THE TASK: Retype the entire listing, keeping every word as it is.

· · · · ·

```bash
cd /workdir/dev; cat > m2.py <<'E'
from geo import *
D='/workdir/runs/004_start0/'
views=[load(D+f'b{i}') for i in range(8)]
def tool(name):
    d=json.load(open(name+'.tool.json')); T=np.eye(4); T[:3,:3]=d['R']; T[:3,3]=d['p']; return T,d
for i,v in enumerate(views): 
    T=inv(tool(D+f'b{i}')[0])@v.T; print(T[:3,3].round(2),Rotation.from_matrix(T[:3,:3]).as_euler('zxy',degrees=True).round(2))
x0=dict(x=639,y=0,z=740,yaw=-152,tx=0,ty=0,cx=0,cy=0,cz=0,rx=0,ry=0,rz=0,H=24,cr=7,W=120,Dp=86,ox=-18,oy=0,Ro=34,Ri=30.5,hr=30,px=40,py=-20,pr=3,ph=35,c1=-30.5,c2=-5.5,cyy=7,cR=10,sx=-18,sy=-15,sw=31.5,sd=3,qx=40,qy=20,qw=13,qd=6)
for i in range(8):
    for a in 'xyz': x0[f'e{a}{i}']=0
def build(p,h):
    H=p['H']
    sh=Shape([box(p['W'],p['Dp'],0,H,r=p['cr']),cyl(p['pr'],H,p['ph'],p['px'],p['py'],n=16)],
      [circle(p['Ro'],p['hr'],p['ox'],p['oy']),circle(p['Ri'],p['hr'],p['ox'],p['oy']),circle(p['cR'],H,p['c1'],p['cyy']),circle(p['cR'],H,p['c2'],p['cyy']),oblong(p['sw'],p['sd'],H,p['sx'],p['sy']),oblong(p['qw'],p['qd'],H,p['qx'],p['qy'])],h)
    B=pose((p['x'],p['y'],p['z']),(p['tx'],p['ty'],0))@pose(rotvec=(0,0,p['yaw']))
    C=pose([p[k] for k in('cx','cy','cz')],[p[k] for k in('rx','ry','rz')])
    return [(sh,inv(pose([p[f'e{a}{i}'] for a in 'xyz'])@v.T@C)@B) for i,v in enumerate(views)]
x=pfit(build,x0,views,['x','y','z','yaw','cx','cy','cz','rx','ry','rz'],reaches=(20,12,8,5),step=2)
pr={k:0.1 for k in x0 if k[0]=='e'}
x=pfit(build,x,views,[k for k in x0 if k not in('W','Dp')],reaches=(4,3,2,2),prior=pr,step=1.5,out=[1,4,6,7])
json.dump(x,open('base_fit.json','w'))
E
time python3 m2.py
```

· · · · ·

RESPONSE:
```bash
cd /workdir/dev; cat > m2.py <<'E'
from geo import *
D='/workdir/runs/004_start0/'
views=[load(D+f'b{i}') for i in range(8)]
def tool(name):
    d=json.load(open(name+'.tool.json')); T=np.eye(4); T[:3,:3]=d['R']; T[:3,3]=d['p']; return T,d
for i,v in enumerate(views): 
    T=inv(tool(D+f'b{i}')[0])@v.T; print(T[:3,3].round(2),Rotation.from_matrix(T[:3,:3]).as_euler('zxy',degrees=True).round(2))
x0=dict(x=639,y=0,z=740,yaw=-152,tx=0,ty=0,cx=0,cy=0,cz=0,rx=0,ry=0,rz=0,H=24,cr=7,W=120,Dp=86,ox=-18,oy=0,Ro=34,Ri=30.5,hr=30,px=40,py=-20,pr=3,ph=35,c1=-30.5,c2=-5.5,cyy=7,cR=10,sx=-18,sy=-15,sw=31.5,sd=3,qx=40,qy=20,qw=13,qd=6)
for i in range(8):
    for a in 'xyz': x0[f'e{a}{i}']=0
def build(p,h):
    H=p['H']
    sh=Shape([box(p['W'],p['Dp'],0,H,r=p['cr']),cyl(p['pr'],H,p['ph'],p['px'],p['py'],n=16)],
      [circle(p['Ro'],p['hr'],p['ox'],p['oy']),circle(p['Ri'],p['hr'],p['ox'],p['oy']),circle(p['cR'],H,p['c1'],p['cyy']),circle(p['cR'],H,p['c2'],p['cyy']),oblong(p['sw'],p['sd'],H,p['sx'],p['sy']),oblong(p['qw'],p['qd'],H,p['qx'],p['qy'])],h)
    B=pose((p['x'],p['y'],p['z']),(p['tx'],p['ty'],0))@pose(rotvec=(0,0,p['yaw']))
    C=pose([p[k] for k in('cx','cy','cz')],[p[k] for k in('rx','ry','rz')])
    return [(sh,inv(pose([p[f'e{a}{i}'] for a in 'xyz'])@v.T@C)@B) for i,v in enumerate(views)]
x=pfit(build,x0,views,['x','y','z','yaw','cx','cy','cz','rx','ry','rz'],reaches=(20,12,8,5),step=2)
pr={k:0.1 for k in x0 if k[0]=='e'}
x=pfit(build,x,views,[k for k in x0 if k not in('W','Dp')],reaches=(4,3,2,2),prior=pr,step=1.5,out=[1,4,6,7])
json.dump(x,open('base_fit.json','w'))
E
time python3 m2.py
```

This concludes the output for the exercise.